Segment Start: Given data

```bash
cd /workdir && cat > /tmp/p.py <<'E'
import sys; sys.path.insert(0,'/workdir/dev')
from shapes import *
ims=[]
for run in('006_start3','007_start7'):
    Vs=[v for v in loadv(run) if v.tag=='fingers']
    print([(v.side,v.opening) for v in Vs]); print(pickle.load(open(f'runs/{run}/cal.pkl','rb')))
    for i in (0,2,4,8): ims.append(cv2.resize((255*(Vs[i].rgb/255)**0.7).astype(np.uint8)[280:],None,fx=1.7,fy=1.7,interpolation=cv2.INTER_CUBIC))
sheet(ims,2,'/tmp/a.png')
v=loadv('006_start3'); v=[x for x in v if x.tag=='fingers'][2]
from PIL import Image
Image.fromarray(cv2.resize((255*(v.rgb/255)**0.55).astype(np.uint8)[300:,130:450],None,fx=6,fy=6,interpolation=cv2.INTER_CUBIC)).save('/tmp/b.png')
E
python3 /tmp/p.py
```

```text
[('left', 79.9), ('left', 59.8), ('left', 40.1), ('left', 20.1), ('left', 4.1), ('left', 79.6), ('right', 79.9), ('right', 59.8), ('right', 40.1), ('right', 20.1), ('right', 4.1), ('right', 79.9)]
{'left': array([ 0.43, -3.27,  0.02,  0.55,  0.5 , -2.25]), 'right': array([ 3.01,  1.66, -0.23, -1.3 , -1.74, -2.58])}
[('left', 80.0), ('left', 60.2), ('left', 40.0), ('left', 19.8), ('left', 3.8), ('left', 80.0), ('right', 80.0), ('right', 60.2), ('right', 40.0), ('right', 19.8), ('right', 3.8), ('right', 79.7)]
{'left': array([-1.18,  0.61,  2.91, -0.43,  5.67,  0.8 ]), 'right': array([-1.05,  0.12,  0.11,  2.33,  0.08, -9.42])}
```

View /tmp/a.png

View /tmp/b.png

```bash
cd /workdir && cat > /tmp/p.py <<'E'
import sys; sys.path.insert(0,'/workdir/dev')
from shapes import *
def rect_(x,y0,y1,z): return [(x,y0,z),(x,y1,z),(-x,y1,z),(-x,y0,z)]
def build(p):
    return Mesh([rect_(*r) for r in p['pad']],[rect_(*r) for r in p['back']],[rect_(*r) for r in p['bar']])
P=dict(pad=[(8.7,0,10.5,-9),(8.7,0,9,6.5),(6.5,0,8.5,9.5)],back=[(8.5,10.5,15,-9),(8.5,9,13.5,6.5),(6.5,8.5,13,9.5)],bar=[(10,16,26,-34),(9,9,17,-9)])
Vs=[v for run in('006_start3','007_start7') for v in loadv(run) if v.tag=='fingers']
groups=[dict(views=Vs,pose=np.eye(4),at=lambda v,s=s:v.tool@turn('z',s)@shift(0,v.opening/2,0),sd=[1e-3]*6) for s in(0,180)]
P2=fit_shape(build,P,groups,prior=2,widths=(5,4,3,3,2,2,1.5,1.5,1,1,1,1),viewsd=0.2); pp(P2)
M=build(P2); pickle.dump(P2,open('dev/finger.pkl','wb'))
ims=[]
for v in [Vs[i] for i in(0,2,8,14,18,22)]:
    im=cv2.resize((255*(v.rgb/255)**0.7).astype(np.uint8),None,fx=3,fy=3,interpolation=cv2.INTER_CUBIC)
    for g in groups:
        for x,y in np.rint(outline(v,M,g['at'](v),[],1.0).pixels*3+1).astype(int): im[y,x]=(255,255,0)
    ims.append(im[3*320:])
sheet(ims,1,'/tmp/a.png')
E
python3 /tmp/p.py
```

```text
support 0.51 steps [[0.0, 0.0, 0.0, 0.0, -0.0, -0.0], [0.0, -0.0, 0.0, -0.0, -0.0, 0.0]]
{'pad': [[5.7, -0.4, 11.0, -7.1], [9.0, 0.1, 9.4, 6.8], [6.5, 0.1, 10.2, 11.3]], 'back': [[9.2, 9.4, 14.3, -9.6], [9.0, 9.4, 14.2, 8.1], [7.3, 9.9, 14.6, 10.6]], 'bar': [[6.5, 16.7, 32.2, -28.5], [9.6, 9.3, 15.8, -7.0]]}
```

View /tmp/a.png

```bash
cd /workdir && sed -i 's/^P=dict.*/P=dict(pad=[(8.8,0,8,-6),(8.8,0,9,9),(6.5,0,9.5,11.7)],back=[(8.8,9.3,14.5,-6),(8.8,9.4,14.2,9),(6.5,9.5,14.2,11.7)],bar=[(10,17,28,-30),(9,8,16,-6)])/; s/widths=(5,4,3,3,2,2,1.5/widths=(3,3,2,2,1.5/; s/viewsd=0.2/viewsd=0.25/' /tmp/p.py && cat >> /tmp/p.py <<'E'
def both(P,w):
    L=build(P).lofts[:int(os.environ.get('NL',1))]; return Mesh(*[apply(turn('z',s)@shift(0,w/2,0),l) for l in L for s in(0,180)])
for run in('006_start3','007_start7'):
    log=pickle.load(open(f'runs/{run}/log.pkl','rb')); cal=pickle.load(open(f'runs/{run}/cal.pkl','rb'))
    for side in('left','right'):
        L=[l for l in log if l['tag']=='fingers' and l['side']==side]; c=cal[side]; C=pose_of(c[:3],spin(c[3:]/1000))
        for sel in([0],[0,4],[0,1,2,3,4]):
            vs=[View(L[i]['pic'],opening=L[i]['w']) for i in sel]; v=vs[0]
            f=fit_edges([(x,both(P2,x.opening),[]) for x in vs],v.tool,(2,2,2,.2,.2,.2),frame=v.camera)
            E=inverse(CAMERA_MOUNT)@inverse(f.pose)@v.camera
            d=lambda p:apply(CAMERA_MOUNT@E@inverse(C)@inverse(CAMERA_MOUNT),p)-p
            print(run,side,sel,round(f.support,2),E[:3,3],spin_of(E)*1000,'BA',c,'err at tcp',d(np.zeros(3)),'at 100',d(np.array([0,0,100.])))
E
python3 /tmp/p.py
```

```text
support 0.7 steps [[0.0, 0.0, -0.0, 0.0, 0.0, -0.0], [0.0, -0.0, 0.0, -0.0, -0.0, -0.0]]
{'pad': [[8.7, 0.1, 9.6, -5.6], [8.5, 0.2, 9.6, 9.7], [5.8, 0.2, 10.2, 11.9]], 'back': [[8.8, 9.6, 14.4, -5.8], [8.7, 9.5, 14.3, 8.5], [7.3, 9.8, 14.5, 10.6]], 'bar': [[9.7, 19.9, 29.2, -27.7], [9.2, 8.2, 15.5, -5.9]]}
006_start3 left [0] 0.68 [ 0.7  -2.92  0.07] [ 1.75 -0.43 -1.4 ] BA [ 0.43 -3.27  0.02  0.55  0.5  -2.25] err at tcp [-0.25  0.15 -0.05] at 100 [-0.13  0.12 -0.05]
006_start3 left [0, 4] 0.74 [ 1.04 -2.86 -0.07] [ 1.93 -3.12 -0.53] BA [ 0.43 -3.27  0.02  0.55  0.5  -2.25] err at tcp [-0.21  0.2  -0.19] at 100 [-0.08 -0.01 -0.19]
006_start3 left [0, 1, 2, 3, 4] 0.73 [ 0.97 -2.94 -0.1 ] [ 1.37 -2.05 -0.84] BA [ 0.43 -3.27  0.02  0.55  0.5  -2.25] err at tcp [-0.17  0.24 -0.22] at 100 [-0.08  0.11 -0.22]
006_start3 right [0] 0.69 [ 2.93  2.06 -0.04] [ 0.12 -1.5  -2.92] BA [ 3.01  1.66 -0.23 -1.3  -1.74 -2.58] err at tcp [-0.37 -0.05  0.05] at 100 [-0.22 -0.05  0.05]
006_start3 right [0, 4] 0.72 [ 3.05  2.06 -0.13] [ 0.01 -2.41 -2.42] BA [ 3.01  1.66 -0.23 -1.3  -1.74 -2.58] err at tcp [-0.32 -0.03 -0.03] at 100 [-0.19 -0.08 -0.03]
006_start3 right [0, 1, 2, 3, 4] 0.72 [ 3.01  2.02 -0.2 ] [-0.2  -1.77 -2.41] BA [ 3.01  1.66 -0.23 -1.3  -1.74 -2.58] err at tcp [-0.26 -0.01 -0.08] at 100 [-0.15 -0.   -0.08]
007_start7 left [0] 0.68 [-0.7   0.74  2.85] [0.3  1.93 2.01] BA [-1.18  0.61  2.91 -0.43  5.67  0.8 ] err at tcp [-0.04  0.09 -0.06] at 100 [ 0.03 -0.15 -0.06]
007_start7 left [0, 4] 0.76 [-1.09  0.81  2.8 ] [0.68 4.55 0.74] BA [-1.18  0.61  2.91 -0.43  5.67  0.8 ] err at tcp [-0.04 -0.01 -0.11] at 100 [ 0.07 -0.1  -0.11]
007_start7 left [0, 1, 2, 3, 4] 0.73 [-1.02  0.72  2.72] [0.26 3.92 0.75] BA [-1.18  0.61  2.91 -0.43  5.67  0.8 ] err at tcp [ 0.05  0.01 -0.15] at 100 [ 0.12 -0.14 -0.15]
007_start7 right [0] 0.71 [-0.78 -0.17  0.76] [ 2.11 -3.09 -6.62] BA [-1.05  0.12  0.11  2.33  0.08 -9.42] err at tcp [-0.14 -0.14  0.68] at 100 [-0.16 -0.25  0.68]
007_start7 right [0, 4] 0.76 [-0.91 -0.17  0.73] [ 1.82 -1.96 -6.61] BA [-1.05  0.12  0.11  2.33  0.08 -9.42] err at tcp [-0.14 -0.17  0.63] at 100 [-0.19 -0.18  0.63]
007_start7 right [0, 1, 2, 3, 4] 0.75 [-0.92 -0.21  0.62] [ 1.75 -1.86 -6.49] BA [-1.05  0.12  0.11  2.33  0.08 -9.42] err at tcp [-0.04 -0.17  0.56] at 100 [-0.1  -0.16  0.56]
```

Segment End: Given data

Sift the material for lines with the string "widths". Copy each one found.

P2=fit_shape(build,P,groups,prior=2,widths=(5,4,3,3,2,2,1.5,1.5,1,1,1,1),viewsd=0.2); pp(P2)
cd /workdir && sed -i 's/^P=dict.*/P=dict(pad=[(8.8,0,8,-6),(8.8,0,9,9),(6.5,0,9.5,11.7)],back=[(8.8,9.3,14.5,-6),(8.8,9.4,14.2,9),(6.5,9.5,14.2,11.7)],bar=[(10,17,28,-30),(9,8,16,-6)])/; s/widths=(5,4,3,3,2,2,1.5/widths=(3,3,2,2,1.5/; s/viewsd=0.2/viewsd=0.25/' /tmp/p.py && cat >> /tmp/p.py <<'E'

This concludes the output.